CHICAGO — CPS has announced a plan for Dyett, but not the one fought for by the hunger striking community members. Dyett, according to CPS CEO Forrest Claypool, would open once more as a neighborhood public school but, rather than being global leadership and green technology oriented, would be focused in the arts. The school will house 550 students and first dibs on enrollment will go to children from the neighborhood.
Some saw this as a partial victory, but hunger strikers are not satisfied and say the plan was awarded to entities from outside the community who have been uninvolved with the process. Indeed, the plan announced by Claypool was not one of the three competing proposals announced in December, violating CPS’s own guidelines.
Community members on the south side of Chicago have been engaged in a hunger strike since August 17th in an attempt to save from closure and re-vitalize Walter H. Dyett High School in the neighborhood of Bronzeville.
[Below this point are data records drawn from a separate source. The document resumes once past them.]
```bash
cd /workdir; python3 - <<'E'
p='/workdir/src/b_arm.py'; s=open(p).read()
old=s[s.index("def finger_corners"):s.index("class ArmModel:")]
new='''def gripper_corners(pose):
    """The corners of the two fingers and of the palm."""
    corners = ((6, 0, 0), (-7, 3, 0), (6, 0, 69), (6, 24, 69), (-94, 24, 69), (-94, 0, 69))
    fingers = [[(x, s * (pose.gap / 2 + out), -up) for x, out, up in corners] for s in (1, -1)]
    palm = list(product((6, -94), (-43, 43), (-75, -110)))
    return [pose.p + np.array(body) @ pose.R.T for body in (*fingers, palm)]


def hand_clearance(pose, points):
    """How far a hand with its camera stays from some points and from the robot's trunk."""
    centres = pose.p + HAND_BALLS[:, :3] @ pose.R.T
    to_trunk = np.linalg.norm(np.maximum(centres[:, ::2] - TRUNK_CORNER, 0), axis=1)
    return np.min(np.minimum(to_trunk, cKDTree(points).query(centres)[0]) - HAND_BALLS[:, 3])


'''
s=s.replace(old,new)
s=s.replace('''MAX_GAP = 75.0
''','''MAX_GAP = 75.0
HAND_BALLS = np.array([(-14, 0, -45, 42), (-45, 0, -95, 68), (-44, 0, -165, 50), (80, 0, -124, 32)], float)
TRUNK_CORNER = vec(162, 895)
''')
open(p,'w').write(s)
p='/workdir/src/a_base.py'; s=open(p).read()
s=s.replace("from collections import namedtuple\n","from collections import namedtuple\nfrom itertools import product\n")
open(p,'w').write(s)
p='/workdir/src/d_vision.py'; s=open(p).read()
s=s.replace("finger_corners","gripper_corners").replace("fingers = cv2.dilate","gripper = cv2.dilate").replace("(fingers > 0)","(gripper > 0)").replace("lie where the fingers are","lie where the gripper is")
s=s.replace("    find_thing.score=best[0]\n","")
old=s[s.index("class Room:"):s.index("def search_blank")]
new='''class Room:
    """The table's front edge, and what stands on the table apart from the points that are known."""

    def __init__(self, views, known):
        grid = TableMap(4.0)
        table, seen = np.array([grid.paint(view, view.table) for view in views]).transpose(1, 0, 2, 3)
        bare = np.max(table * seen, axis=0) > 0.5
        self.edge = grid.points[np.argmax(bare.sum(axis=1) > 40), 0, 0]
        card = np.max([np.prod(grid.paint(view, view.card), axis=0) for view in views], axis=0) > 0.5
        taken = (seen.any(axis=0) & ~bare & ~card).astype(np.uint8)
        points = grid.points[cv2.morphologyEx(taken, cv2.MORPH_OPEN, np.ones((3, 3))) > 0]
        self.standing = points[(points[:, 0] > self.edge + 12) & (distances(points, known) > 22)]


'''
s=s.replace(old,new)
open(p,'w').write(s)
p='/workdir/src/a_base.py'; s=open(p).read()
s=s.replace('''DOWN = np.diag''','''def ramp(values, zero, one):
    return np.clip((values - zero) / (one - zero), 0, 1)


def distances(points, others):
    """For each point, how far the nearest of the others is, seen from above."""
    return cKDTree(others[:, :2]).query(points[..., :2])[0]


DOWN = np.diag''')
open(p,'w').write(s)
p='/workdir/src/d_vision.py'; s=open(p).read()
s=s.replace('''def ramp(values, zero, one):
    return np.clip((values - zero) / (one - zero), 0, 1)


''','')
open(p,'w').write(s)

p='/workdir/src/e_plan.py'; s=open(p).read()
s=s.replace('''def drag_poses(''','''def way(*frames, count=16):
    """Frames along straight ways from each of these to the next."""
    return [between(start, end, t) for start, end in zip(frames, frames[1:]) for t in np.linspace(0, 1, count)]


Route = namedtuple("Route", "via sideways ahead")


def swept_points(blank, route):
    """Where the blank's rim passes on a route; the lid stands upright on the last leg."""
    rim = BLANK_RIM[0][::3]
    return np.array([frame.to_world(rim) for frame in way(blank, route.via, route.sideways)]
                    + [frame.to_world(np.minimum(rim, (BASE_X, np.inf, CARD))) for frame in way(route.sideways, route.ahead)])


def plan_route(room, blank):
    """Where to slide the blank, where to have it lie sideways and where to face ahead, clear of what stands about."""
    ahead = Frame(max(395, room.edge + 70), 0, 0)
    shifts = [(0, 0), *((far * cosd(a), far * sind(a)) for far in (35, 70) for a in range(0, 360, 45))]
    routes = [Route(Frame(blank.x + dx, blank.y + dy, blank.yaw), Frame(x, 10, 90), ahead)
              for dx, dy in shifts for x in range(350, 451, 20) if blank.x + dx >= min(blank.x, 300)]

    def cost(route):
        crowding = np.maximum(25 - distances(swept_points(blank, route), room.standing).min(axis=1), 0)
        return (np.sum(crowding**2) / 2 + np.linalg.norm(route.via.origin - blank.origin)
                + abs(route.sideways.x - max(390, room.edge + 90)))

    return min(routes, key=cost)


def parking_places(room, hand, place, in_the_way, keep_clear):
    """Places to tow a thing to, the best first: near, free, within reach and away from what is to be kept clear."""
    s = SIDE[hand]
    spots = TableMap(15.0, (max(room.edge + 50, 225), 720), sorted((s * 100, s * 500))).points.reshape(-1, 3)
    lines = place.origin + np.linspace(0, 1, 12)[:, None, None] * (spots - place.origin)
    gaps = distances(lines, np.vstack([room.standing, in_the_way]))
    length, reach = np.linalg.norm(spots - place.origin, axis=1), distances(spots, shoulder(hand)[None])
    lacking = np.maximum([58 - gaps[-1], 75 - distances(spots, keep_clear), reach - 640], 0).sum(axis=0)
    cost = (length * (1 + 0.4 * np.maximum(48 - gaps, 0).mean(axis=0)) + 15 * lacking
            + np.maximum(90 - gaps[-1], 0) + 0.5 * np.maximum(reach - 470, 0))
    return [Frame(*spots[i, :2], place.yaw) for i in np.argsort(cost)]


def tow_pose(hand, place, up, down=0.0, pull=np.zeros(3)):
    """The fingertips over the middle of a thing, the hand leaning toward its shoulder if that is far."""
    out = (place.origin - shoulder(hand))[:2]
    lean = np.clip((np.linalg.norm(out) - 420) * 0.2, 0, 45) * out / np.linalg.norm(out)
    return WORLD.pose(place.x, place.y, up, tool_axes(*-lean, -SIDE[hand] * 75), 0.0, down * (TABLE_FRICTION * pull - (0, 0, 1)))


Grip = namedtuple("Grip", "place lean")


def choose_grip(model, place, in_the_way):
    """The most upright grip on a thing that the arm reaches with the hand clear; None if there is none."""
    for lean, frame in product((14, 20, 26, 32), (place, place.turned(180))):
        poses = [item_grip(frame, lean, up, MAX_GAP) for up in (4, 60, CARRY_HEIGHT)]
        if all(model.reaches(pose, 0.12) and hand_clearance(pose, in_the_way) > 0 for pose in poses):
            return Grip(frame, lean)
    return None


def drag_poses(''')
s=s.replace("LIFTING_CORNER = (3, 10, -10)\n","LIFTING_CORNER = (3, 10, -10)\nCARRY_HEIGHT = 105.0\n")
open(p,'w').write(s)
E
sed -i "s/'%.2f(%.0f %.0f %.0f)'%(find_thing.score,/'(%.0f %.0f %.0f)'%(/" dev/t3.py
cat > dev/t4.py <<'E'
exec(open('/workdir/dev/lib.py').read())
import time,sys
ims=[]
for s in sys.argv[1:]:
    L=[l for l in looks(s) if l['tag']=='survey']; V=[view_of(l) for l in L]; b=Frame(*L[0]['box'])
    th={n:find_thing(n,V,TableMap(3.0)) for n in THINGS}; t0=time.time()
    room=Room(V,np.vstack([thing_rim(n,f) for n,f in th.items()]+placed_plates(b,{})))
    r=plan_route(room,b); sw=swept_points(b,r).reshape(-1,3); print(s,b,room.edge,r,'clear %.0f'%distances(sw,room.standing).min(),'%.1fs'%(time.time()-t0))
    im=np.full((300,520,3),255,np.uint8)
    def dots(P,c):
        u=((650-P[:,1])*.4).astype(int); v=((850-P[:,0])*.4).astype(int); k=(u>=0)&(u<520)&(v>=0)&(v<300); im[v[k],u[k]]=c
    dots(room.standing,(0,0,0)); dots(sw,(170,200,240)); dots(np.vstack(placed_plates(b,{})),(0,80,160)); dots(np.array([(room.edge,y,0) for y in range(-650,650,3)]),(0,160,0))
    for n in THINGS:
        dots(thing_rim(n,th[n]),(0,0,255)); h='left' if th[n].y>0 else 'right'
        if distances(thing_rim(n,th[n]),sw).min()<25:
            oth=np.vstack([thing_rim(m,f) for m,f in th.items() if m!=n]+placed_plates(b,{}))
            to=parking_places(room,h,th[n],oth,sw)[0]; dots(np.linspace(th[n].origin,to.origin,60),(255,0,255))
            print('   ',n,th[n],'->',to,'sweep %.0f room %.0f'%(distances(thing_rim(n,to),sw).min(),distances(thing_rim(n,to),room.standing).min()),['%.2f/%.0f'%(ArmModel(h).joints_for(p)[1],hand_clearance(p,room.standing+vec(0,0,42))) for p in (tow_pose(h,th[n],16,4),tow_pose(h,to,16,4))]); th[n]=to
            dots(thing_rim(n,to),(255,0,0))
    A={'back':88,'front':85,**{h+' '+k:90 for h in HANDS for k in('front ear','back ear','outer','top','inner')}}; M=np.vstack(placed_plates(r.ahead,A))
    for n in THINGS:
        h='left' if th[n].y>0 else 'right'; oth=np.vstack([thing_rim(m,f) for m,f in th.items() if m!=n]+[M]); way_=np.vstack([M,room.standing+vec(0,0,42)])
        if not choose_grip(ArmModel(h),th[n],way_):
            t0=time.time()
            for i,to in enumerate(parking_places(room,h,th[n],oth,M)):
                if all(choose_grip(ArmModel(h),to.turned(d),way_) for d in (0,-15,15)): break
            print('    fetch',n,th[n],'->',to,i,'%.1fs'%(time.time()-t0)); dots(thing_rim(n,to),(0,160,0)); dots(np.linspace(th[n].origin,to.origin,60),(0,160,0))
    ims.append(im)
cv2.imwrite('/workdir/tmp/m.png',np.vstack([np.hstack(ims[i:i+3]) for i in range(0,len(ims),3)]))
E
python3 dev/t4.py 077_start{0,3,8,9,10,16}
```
People’s World spoke to a few of the strikers and supporters on the 16th day of the action.
Jitu Brown, National Director, Journey for Justice Alliance and one of the hunger strikers, says he and his fellow community activists have been trying to give Chicago Public Schools (CPS) a “vision for a K through 12 education in this neighborhood since 2009”. In response to what they see as misdirection and stonewalling from officials, this group of parents, teachers and community members developed a plan for what they call the Dyett Global Leadership and Green Technology High School going as far as getting the support of 7 feeder schools to develop curriculum alignment that prepares elementary students for a course of study in green technology.
“Green technology is one of the fastest growing industries in the world and we think it’s important for children of color to see themselves as global citizens rather than minorities. We want our students to be community-centered scholars”.
As the hunger strikers demand answers and action from CPS their health, predictably, begins to waver. As of our conversation, 3 activists had been rushed to the hospital including one from a city budget meeting where Mayor Rahm Emanuel was in attendance.
“We are weakened physically, but spiritually we’re strong. We’re together. We’re not trying to run a charter school… We want CPS to do their job. We want them to care about children on 42nd street the same way they care about children in Rogers Park,” says Brown, referencing the cities discrepancy in treatment between schools on the south side schools and north side.
As I conducted the interview, a school bus filled with children waved and cheered on the strikers. The children’s support brought smiles to the faces of the strikers who sat in lawn chairs in a circle just outside Dyett hardly moving due to their weakened states.
There have been many instances of city officials reaching out to the Dyett hunger strikers since their fast began, but none satisfactory enough to warrant a meal. The Mayor’s Deputy Chief of Staff visited them just days prior, and they had met with the Mayor himself and CPS CEO Forrest Claypool the night before our interview. The meeting was described as “cordial”, but was firm.
“Forrest Claypool is very skilled at talking to people in a way that makes you think he’s hearing you, but we’re not new at this”.
Jeanette Taylor-Ramann was one the hunger strikers who has visited the hospital since the fast, falling during the CPS board meeting a few days ago. Her doctors have recommended that she break the hunger strike, but she’s standing firm with her fellow activists.
Taylor-Ramann is a member of the local school council at Mileson Elementary and has for 21-years since she was 19, “This is not a disengaged parent, this isn’t parent who doesn’t know any better, and this is not a parent who doesn’t care about what happens to young people”.
Her daughter is in 8th grade and she says that she’ll have to travel 16 miles to the next neighborhood public school if they do not win. “That’s a district that doesn’t value black and brown low-income families”.
“No education, no life. That’s what it is for our young people. Chicago wouldn’t have the highest murder rate in the U.S. if our young people were educated and invested in. This is a pure case of them [CPS] building a new Chicago that is not for black and brown young people”.
Community solidarity is key to their victory and a broader movement is forming. A bus of dozens of Chicago Teacher’s Union members and retirees unloaded to give the hunger strikers words of support. They had been travelling around the city visiting state, federal, and officials’ offices and hopefully changing minds on behalf of those who’ve put their bodies on the line.
Brandon Johnson, political director of CTU told the People’s World that they delivered “a very clear messaged to officials that this decision needs to be made now and that this hunger strike has gone on past the point of real danger”. The majority of the officials are reported to have “held the line” and are supportive of “the process”, a process which Johnson, the strikers, and their supporters don’t believe really exists.
“There’s no debate any longer that the political dynamics around education are at a very heightened level. The way it works here is that there are organizations with relationships with officials that get moved to the front of the line and ultimately make a profit off the backs of poor people, black people in particular. It’s another form of patronage”.
Since People’s World interviewed those involved, the fight has seemed to reach a tense new stage. The day after, Wednesday, hunger strikers rushed the stage at a Chicago budget meeting forcing Rahm Emanuel to be hustled out of the building by his security. Thursday, the same day as CPS’s announcement, 16 strikers and supporters received tickets for blocking elevator doors at City Hall.
The hunger strike will continue, according to the activists, until CPS takes up the community’s will.
People’s World will bring you more on this story as it develops.